Niacin Attenuates Pulmonary Hypertension Through H-PGDS in Macrophages.

Rationale: Pulmonary arterial hypertension (PAH) is characterized by progressive pulmonary vascular remodeling, accompanied by varying degrees of perivascular inflammation. Niacin, a commonly used lipid-lowering drug, possesses vasodilating and proresolution effects by promoting the release of prostaglandin D (PGD). However, whether or not niacin confers protection against PAH pathogenesis is still unknown.

Objective: This study aimed to determine whether or not niacin attenuates the development of PAH and, if so, to elucidate the molecular mechanisms underlying its effects.
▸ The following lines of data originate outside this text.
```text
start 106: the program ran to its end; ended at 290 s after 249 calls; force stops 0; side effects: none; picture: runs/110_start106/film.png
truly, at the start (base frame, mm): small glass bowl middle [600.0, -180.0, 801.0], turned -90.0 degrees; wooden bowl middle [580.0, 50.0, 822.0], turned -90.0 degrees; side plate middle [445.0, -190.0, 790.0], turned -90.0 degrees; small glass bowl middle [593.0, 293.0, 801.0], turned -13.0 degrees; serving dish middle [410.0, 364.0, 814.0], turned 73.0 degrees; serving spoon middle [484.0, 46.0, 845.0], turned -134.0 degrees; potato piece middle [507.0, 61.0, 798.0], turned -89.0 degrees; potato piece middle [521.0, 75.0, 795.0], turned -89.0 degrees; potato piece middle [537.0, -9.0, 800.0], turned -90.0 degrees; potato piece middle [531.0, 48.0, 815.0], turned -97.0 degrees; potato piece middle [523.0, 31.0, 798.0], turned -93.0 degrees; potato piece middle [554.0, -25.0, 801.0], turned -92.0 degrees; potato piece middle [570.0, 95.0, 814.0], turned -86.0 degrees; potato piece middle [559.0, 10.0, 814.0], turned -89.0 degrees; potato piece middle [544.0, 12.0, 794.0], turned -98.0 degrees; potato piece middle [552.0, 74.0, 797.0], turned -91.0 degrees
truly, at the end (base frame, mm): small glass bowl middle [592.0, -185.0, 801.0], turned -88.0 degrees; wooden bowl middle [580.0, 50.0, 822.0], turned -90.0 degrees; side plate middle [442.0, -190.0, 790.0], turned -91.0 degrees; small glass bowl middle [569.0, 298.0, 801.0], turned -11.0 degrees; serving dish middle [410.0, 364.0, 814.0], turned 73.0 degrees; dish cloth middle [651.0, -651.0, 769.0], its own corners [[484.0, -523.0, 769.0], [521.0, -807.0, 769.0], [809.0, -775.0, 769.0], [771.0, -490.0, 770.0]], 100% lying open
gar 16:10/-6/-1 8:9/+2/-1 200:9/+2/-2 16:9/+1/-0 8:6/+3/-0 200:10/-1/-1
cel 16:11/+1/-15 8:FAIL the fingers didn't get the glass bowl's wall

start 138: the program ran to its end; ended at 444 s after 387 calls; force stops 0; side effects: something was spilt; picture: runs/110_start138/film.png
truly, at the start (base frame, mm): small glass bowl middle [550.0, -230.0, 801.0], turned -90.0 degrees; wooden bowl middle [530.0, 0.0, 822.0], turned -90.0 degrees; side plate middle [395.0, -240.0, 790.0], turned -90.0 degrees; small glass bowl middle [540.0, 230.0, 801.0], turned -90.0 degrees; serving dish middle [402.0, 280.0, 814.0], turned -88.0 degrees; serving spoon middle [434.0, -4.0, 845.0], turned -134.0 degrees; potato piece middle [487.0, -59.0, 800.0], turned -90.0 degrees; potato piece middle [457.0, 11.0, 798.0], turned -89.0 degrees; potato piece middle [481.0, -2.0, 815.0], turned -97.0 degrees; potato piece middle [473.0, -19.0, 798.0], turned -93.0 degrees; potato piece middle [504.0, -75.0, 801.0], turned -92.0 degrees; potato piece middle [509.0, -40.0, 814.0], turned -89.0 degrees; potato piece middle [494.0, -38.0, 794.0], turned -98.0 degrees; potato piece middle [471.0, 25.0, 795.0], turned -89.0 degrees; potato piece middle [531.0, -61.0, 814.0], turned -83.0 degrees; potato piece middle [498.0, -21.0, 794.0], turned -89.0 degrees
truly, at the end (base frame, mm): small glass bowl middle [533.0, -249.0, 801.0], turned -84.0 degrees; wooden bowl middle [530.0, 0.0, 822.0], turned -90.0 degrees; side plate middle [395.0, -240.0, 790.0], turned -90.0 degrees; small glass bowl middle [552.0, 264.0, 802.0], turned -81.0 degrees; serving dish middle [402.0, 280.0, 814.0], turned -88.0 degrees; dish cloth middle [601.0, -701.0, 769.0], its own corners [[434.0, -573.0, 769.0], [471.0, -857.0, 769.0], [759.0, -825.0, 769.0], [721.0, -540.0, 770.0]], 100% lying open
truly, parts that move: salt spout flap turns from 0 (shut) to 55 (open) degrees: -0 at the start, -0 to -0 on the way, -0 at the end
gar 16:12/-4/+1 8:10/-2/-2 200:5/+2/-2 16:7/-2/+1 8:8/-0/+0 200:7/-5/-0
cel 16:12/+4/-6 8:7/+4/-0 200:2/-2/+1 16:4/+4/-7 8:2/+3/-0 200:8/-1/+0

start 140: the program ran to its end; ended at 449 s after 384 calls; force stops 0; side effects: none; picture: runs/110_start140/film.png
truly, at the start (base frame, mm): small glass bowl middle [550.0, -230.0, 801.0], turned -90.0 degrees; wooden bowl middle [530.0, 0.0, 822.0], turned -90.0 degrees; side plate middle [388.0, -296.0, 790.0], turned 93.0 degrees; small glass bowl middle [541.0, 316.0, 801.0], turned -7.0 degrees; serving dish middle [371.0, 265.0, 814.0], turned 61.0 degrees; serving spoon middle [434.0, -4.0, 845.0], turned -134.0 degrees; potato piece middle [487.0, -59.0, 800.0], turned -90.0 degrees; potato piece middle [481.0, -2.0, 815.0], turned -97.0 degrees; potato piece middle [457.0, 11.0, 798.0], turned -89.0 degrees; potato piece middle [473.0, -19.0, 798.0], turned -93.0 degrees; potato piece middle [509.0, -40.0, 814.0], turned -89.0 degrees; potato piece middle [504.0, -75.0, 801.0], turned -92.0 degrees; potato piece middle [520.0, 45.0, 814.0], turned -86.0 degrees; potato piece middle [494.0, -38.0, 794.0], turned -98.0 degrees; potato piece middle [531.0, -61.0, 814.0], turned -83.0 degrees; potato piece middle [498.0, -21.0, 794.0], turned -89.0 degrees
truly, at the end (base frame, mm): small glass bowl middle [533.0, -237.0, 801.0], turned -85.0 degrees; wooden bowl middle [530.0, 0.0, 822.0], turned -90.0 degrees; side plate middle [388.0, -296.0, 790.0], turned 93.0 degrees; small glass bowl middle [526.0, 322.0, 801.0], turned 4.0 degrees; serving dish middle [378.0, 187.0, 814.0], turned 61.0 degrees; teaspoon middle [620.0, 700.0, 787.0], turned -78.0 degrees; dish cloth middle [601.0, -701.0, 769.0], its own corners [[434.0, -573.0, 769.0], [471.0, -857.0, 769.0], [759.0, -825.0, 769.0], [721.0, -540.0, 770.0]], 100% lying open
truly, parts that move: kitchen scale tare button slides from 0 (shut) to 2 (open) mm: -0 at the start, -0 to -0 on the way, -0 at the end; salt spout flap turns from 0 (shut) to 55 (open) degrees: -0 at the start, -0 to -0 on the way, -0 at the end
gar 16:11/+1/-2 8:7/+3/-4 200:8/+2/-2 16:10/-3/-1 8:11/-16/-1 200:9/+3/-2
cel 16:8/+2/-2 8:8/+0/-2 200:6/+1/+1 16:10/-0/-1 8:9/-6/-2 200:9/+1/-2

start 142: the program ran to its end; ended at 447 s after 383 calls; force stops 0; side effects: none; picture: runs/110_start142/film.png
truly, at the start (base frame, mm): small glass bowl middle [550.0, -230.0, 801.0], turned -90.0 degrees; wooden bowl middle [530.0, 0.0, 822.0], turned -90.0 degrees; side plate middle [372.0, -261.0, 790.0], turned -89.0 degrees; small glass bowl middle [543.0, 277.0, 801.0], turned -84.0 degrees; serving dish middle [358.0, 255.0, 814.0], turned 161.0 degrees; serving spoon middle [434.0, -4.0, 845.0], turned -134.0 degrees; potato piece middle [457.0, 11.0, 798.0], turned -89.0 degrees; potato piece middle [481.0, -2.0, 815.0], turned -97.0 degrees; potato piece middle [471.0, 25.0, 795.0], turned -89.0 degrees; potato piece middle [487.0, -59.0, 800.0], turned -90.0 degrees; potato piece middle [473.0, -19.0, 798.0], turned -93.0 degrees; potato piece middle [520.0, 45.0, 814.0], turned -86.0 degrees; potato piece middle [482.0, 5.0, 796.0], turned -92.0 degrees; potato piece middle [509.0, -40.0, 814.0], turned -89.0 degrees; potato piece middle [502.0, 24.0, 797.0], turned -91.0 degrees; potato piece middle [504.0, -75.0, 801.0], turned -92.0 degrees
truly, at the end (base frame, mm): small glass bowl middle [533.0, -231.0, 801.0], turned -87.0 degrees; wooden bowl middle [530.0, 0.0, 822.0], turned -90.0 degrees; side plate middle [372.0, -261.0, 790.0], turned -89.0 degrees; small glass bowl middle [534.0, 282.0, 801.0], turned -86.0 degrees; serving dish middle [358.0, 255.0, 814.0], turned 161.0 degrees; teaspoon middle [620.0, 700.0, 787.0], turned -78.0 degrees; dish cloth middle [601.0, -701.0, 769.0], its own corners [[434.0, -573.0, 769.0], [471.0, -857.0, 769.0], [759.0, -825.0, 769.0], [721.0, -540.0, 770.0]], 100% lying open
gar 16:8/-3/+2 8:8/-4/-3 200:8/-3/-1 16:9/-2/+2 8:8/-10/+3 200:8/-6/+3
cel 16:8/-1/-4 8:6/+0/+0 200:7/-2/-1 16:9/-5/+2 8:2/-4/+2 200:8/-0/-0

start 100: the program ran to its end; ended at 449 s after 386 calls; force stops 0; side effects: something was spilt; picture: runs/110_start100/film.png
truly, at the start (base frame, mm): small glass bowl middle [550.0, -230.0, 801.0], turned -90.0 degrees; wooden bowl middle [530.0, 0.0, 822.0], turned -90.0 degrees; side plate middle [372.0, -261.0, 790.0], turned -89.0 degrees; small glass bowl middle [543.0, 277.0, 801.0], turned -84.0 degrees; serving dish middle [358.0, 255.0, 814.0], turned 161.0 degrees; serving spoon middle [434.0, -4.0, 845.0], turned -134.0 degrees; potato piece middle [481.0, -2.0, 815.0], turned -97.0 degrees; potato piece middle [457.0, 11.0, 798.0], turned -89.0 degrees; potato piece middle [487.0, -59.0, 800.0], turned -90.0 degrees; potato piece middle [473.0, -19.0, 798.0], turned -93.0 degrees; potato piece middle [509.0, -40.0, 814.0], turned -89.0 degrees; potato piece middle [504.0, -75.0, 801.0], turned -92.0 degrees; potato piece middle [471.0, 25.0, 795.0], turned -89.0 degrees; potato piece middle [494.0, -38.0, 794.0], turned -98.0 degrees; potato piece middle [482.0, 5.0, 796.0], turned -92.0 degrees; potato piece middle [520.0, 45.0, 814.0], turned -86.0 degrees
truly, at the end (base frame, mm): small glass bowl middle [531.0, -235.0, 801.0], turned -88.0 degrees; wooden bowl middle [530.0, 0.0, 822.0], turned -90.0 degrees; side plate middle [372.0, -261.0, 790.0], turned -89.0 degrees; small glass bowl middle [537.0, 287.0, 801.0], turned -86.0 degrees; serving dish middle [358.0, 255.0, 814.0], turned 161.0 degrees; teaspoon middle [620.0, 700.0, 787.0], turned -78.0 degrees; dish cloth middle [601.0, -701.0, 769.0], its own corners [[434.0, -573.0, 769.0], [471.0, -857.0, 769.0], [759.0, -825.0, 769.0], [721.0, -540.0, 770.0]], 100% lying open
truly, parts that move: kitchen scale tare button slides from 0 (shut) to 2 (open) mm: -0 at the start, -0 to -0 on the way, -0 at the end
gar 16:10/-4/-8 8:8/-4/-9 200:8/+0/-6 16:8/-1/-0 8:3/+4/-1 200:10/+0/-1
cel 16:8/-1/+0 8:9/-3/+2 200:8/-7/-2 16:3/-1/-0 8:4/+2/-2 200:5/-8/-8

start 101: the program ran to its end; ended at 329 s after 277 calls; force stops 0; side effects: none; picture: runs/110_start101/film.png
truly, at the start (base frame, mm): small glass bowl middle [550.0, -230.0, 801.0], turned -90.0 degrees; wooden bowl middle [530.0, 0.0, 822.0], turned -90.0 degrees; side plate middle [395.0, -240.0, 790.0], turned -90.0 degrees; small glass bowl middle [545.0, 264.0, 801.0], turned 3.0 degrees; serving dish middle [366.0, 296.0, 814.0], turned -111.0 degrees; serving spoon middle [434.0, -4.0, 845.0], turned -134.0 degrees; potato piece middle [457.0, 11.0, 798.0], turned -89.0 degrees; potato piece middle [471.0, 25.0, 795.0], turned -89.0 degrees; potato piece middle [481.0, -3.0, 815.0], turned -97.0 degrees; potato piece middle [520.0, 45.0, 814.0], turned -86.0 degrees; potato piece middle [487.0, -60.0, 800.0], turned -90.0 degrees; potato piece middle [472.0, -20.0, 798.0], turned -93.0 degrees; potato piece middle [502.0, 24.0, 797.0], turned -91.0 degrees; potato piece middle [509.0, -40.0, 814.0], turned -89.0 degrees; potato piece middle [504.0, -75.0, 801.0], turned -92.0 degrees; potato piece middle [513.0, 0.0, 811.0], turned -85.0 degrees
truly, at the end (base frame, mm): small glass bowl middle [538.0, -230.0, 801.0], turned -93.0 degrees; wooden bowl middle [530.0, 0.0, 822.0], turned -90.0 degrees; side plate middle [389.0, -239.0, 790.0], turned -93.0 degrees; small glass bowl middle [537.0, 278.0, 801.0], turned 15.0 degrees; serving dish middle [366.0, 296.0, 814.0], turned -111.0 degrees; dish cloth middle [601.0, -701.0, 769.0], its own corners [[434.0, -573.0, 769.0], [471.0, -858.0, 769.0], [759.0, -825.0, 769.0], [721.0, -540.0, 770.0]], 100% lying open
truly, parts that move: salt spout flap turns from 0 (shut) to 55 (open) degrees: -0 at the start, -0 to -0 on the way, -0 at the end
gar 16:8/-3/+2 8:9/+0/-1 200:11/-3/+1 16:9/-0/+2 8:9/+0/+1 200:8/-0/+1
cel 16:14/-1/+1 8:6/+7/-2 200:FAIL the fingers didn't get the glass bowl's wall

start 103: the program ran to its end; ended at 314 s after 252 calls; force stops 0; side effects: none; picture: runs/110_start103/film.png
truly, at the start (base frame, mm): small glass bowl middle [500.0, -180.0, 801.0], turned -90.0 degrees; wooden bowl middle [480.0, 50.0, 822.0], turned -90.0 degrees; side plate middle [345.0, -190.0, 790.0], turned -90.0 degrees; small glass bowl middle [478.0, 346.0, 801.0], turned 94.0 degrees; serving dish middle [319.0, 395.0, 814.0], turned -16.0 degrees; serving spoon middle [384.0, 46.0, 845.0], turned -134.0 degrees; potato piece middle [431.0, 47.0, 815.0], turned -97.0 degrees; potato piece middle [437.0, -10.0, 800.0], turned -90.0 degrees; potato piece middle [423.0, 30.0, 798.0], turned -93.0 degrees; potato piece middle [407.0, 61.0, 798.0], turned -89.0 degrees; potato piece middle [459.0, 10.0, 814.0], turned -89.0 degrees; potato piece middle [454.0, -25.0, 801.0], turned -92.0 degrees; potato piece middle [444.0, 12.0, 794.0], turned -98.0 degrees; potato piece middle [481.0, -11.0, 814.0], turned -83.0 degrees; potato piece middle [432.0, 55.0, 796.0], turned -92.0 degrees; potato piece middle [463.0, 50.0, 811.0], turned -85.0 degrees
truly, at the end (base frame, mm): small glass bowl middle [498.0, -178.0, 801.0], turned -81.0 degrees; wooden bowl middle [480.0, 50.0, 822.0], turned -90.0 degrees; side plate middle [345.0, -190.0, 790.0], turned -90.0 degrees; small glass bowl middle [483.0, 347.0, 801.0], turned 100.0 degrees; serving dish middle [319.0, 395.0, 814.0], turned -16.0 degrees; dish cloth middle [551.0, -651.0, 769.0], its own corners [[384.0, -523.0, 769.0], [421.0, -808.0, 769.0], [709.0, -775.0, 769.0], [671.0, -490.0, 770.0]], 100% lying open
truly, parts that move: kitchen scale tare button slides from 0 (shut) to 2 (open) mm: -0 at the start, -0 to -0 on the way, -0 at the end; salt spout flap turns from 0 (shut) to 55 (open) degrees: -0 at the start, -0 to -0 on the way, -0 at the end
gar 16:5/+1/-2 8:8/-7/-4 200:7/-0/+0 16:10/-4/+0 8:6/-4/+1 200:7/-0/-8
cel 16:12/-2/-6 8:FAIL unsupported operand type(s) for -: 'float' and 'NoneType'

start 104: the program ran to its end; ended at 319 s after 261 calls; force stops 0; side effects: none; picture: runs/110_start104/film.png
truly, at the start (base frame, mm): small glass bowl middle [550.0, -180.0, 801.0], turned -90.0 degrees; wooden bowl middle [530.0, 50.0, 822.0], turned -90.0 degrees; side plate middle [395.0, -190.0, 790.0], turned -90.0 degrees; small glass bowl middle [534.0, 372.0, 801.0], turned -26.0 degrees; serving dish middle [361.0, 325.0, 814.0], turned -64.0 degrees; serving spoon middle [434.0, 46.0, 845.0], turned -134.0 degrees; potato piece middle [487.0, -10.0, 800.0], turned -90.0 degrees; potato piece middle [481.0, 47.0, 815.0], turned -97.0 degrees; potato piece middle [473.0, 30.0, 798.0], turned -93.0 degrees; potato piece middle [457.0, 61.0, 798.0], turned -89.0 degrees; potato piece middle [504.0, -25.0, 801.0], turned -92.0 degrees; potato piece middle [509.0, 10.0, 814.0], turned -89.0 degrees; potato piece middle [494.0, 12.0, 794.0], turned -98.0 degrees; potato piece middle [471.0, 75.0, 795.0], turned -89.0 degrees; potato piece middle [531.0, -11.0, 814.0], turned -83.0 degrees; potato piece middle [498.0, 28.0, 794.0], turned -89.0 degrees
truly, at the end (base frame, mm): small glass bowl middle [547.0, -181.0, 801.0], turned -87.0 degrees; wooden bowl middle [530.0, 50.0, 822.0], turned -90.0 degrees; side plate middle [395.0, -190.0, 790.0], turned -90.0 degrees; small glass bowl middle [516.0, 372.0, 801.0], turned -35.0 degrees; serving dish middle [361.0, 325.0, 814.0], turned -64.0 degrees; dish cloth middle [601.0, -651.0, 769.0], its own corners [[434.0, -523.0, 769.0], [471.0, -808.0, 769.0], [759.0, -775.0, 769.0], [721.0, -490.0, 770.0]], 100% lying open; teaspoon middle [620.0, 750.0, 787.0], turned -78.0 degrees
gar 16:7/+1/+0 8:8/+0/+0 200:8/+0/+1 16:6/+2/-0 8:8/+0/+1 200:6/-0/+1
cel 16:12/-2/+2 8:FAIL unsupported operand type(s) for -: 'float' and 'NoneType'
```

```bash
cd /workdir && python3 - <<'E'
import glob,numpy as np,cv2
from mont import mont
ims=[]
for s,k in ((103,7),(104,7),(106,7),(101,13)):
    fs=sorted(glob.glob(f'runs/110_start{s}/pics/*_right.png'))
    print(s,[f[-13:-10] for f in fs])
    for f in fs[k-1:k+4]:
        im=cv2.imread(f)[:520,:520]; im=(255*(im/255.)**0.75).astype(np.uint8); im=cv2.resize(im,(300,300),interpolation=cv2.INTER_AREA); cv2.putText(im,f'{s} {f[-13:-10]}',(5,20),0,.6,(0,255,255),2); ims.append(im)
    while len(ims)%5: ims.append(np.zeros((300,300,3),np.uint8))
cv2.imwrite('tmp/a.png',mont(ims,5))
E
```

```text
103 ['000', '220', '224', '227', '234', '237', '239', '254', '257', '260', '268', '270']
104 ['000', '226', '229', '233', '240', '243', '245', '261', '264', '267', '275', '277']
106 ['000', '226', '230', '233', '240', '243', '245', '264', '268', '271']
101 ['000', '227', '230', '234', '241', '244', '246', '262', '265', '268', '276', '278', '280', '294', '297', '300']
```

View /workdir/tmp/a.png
Methods And Results: Vascular endothelial growth factor receptor inhibitor SU5416 and hypoxic exposure were used to induce pulmonary hypertension (PH) in rodents. We found that niacin attenuated the development of this hypoxia/SU5416-induced PH in mice and suppressed progression of monocrotaline-induced and hypoxia/SU5416-induced PH in rats through the reduction of pulmonary artery remodeling. Niacin boosted PGD generation in lung tissue, mainly through H-PGDS (hematopoietic PGD synthases). Deletion of H-PGDS, but not lipocalin-type PGDS, exacerbated the hypoxia/SU5416-induced PH in mice and abolished the protective effects of niacin against PAH. Moreover, H-PGDS was expressed dominantly in infiltrated macrophages in lungs of PH mice and patients with idiopathic PAH. Macrophage-specific deletion of H-PGDS markedly decreased PGD generation in lungs, aggravated hypoxia/SU5416-induced PH in mice, and attenuated the therapeutic effect of niacin on PAH.

Conclusions: Niacin treatment ameliorates the progression of PAH through the suppression of vascular remodeling by stimulating H-PGDS-derived PGD release from macrophages.